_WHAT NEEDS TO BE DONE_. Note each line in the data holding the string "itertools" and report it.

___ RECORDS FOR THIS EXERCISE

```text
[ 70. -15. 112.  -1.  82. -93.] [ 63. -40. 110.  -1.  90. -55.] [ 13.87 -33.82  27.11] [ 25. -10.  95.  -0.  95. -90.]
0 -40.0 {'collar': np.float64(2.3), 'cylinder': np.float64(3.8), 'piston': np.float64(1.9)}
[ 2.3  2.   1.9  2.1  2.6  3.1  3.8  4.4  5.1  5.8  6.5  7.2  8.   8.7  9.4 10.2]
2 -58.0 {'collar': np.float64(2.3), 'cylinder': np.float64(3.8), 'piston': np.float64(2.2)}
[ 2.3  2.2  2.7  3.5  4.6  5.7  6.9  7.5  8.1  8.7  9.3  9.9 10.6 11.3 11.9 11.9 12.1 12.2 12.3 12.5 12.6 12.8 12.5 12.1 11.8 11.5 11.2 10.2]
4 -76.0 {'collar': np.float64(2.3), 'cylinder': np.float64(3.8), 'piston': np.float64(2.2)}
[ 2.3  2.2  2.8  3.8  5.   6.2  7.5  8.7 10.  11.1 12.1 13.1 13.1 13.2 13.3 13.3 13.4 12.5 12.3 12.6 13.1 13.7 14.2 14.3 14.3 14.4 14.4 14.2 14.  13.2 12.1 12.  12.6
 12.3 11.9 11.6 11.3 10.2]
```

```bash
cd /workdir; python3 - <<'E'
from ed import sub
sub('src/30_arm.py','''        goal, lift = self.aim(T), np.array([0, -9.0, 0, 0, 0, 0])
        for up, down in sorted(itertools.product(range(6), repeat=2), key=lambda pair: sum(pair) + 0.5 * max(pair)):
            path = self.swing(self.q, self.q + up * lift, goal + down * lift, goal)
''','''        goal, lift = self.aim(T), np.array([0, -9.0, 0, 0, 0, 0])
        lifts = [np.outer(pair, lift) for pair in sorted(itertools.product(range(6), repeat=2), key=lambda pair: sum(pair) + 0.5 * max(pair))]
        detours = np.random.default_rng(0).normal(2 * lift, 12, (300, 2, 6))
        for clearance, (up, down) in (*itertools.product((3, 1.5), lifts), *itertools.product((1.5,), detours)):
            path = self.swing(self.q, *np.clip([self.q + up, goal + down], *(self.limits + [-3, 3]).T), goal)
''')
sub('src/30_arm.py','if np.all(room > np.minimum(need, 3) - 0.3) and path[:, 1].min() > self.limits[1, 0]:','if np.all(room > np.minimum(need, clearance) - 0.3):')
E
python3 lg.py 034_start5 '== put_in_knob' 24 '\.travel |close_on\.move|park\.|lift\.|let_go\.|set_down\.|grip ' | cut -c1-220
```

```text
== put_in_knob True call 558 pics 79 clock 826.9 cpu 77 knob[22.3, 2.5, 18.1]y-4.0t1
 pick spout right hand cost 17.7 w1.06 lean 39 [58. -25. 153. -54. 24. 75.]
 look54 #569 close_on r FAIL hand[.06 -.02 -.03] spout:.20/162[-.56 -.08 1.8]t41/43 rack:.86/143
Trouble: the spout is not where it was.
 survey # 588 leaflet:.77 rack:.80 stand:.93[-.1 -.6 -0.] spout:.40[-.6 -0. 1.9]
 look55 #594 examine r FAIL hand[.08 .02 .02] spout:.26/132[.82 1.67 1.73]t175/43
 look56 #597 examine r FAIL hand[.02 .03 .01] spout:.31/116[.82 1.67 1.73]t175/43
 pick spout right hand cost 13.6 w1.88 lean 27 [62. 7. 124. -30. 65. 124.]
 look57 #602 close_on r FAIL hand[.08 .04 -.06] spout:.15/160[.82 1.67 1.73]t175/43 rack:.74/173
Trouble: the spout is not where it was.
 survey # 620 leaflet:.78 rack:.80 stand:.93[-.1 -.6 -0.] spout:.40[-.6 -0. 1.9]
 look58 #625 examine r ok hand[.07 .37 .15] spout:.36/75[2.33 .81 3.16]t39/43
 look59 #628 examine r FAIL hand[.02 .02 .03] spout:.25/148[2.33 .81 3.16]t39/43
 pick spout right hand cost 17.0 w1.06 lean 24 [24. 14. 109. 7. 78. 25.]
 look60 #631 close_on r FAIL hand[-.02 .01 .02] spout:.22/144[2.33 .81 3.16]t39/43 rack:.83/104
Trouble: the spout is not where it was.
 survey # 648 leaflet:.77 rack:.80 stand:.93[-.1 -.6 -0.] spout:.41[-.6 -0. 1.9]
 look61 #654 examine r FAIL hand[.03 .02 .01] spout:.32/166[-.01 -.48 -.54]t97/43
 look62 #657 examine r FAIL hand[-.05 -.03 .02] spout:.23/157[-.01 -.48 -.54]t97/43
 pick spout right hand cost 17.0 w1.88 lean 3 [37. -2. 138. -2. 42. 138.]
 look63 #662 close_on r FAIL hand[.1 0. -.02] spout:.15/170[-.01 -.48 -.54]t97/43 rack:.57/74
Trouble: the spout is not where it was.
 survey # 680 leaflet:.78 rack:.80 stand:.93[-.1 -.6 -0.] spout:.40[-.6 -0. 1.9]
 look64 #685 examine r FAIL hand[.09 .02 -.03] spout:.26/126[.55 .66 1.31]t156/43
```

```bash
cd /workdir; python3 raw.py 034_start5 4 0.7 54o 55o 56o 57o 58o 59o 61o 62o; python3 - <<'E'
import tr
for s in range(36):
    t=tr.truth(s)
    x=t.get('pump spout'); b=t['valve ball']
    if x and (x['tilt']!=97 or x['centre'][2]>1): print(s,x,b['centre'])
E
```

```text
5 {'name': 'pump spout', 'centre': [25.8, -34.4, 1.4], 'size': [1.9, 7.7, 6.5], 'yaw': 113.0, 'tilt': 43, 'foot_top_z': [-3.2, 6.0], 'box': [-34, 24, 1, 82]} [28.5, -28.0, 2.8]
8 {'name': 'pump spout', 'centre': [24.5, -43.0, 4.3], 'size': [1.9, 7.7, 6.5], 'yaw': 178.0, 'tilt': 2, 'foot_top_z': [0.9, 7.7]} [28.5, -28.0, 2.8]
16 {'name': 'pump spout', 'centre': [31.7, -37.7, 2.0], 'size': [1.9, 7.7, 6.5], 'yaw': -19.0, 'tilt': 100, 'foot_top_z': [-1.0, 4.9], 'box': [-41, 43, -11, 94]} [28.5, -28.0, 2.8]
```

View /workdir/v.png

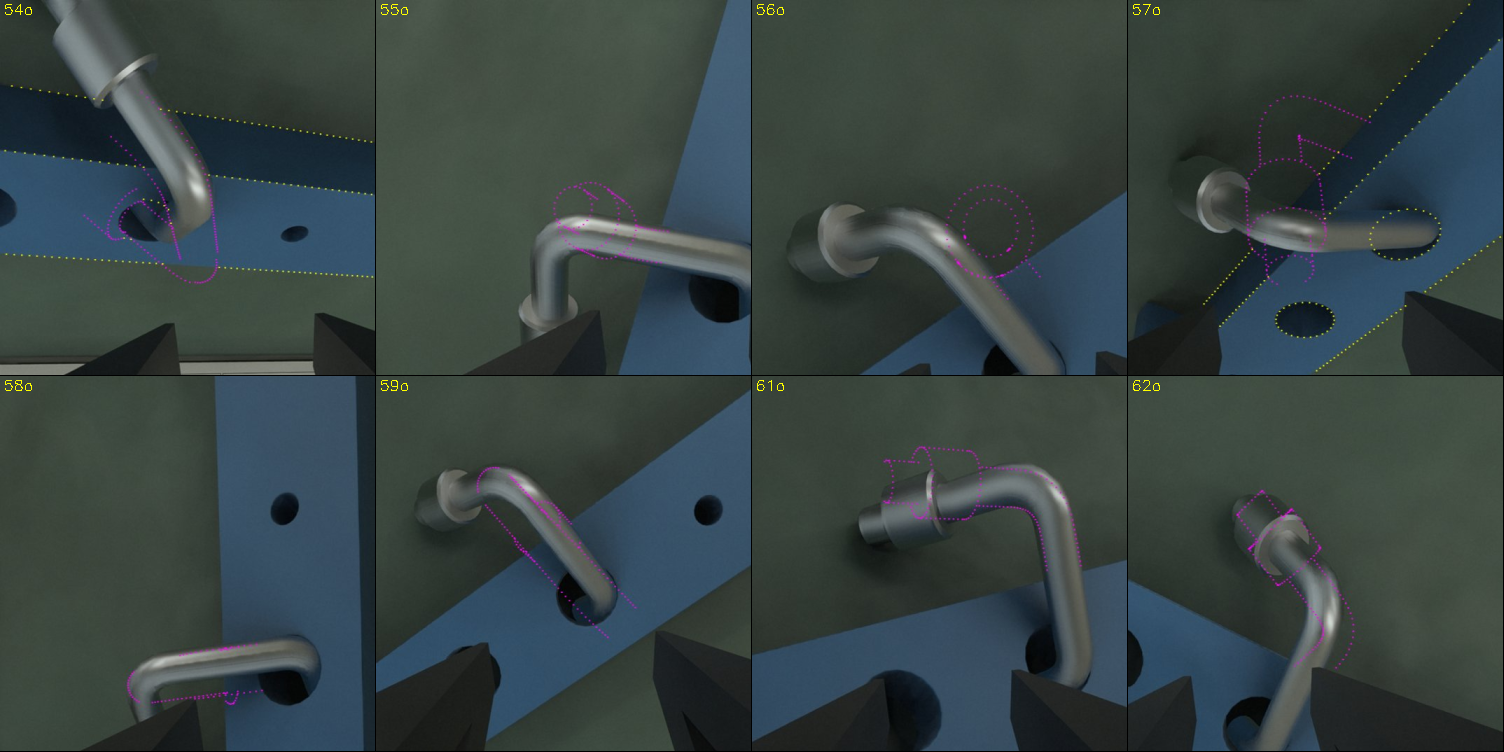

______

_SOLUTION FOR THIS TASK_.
        for up, down in sorted(itertools.product(range(6), repeat=2), key=lambda pair: sum(pair) + 0.5 * max(pair)):
        lifts = [np.outer(pair, lift) for pair in sorted(itertools.product(range(6), repeat=2), key=lambda pair: sum(pair) + 0.5 * max(pair))]
        for clearance, (up, down) in (*itertools.product((3, 1.5), lifts), *itertools.product((1.5,), detours)):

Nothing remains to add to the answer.